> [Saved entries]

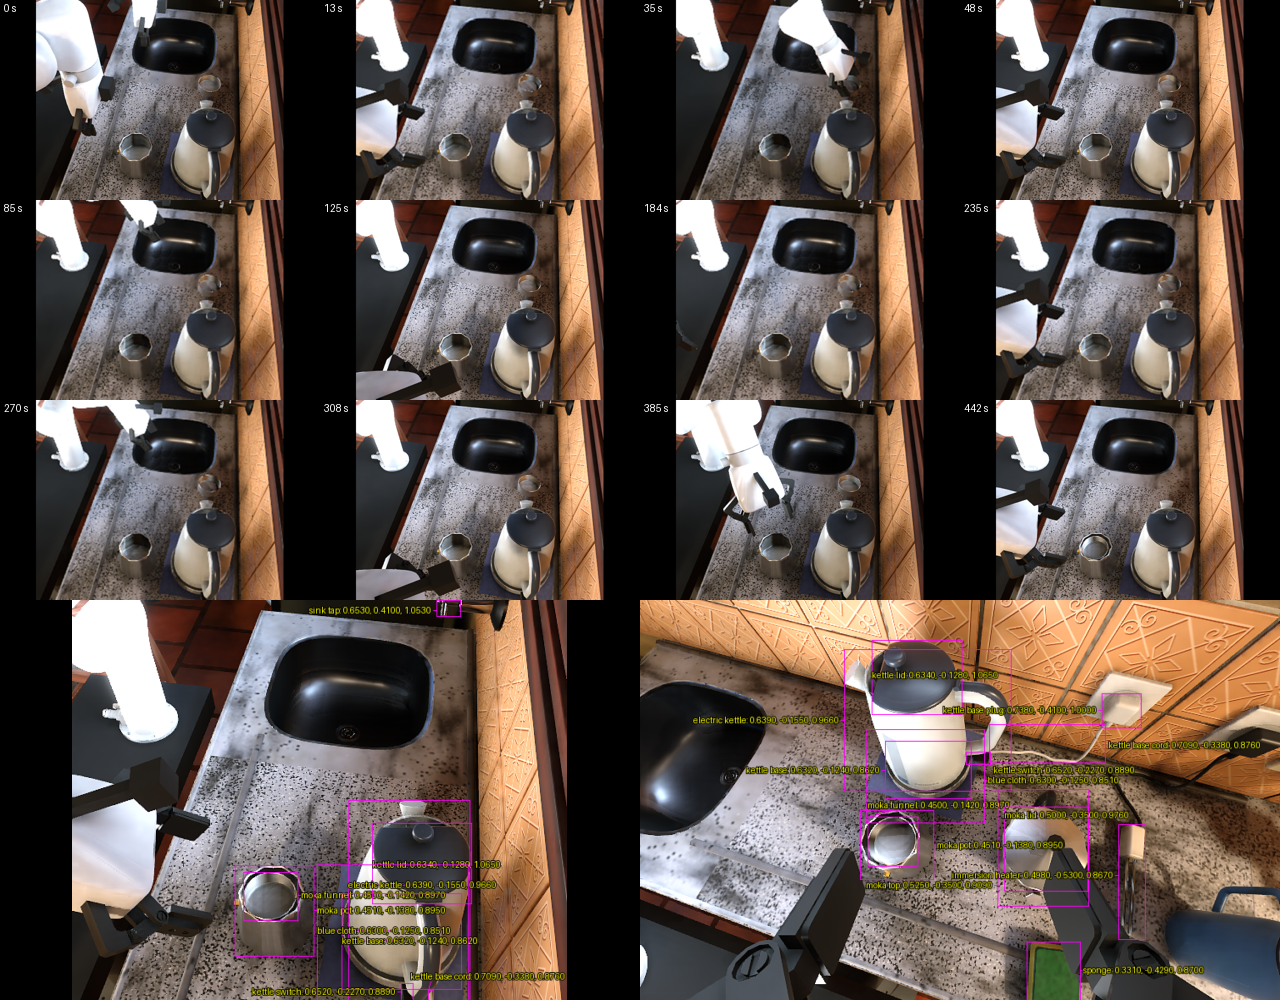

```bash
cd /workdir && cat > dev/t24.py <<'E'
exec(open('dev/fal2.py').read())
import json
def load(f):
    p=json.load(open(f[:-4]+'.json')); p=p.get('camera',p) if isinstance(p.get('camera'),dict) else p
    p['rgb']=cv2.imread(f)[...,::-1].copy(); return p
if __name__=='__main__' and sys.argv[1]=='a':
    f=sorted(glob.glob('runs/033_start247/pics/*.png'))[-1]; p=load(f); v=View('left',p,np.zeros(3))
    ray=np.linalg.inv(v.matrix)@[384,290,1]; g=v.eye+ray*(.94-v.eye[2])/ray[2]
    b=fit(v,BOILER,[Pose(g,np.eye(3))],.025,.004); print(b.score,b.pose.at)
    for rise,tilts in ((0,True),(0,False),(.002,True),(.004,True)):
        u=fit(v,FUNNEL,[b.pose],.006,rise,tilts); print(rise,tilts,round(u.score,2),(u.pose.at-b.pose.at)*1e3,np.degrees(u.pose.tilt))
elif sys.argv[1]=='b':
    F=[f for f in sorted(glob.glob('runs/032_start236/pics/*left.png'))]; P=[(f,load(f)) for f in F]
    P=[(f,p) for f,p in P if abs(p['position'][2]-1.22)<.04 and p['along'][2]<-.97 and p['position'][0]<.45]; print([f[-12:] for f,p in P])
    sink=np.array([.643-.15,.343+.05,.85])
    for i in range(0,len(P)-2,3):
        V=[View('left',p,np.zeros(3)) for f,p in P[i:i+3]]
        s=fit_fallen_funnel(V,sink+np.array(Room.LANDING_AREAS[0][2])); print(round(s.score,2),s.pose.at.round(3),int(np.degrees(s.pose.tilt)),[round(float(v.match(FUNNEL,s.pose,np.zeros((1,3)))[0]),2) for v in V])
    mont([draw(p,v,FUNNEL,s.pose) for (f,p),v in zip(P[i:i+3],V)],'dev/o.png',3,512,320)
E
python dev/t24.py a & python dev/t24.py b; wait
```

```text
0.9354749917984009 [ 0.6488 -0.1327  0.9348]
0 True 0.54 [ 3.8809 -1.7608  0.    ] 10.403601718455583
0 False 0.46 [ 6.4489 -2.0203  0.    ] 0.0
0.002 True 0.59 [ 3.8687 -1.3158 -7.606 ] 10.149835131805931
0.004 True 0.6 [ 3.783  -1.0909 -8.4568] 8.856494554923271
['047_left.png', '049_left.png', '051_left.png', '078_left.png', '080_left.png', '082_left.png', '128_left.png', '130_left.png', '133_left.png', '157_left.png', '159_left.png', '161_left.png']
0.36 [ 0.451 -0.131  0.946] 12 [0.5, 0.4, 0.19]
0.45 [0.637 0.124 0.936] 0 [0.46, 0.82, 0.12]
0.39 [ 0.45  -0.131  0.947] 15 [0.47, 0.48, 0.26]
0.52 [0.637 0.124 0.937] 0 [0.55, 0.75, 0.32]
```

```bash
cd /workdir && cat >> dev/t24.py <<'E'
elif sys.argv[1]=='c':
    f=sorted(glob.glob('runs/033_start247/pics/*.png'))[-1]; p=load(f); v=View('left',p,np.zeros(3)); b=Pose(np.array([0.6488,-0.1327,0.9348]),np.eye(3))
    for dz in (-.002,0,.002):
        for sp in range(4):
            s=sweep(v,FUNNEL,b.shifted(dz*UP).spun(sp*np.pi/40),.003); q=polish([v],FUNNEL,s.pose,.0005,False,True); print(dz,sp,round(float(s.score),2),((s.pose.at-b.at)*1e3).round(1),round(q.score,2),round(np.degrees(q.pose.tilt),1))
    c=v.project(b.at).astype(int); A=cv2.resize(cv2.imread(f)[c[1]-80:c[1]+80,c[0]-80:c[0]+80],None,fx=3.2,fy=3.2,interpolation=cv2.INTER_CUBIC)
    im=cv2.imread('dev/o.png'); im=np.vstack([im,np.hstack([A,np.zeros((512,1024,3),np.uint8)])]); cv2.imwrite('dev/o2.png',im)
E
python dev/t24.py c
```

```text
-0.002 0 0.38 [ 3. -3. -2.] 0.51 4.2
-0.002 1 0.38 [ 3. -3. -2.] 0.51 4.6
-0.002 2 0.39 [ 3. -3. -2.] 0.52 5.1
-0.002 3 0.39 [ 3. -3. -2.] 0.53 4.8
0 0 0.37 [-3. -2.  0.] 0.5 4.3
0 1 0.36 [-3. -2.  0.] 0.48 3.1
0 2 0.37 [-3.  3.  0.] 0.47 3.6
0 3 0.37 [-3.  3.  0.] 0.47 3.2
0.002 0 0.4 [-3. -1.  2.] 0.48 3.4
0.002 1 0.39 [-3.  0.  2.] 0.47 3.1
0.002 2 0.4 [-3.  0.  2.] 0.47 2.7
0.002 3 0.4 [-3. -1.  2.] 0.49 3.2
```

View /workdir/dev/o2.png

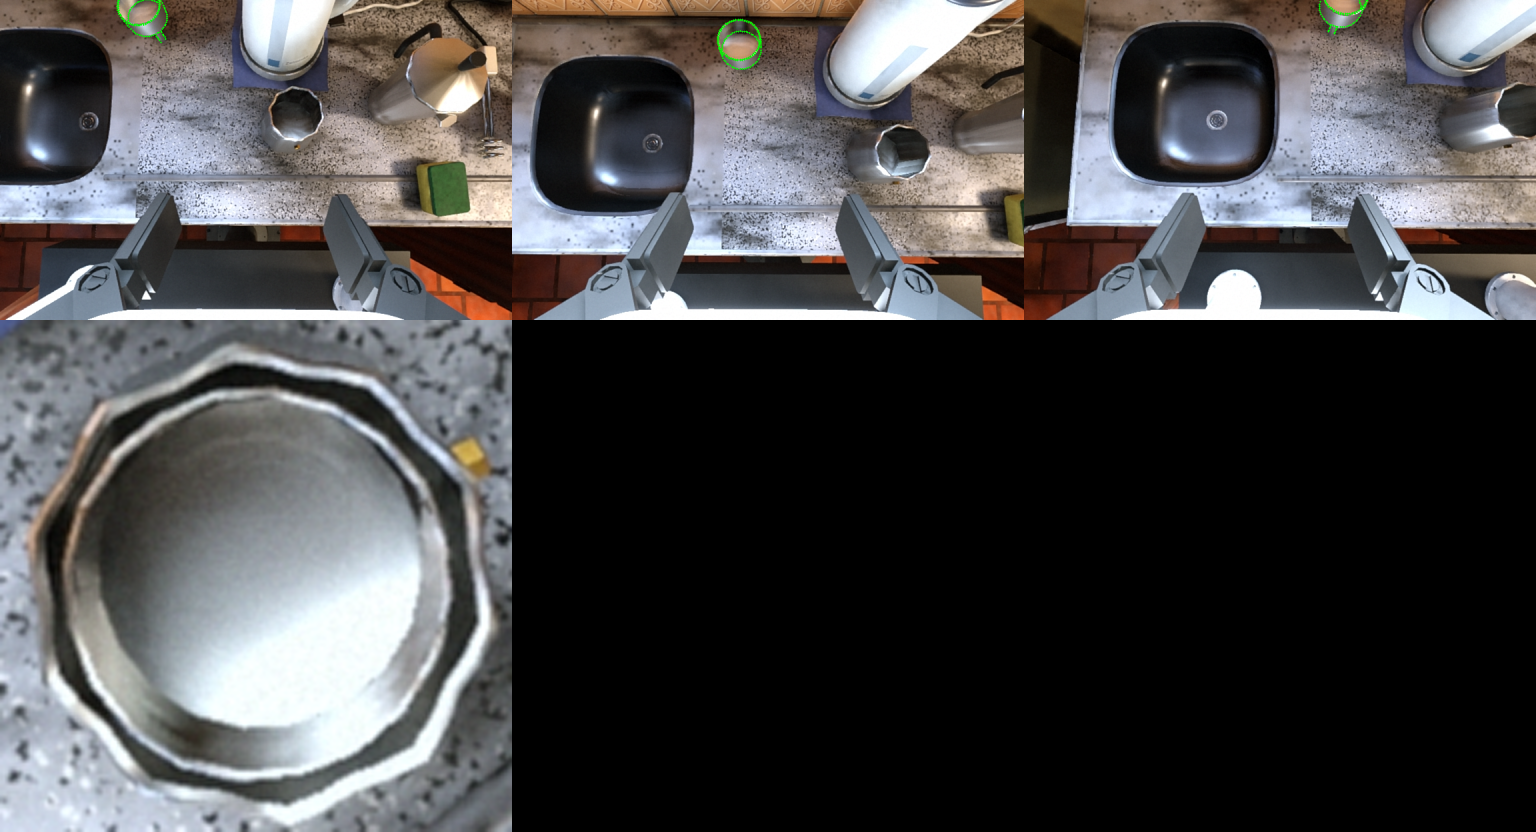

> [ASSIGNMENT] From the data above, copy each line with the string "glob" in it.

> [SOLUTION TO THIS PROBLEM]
    f=sorted(glob.glob('runs/033_start247/pics/*.png'))[-1]; p=load(f); v=View('left',p,np.zeros(3))
    F=[f for f in sorted(glob.glob('runs/032_start236/pics/*left.png'))]; P=[(f,load(f)) for f in F]
    f=sorted(glob.glob('runs/033_start247/pics/*.png'))[-1]; p=load(f); v=View('left',p,np.zeros(3)); b=Pose(np.array([0.6488,-0.1327,0.9348]),np.eye(3))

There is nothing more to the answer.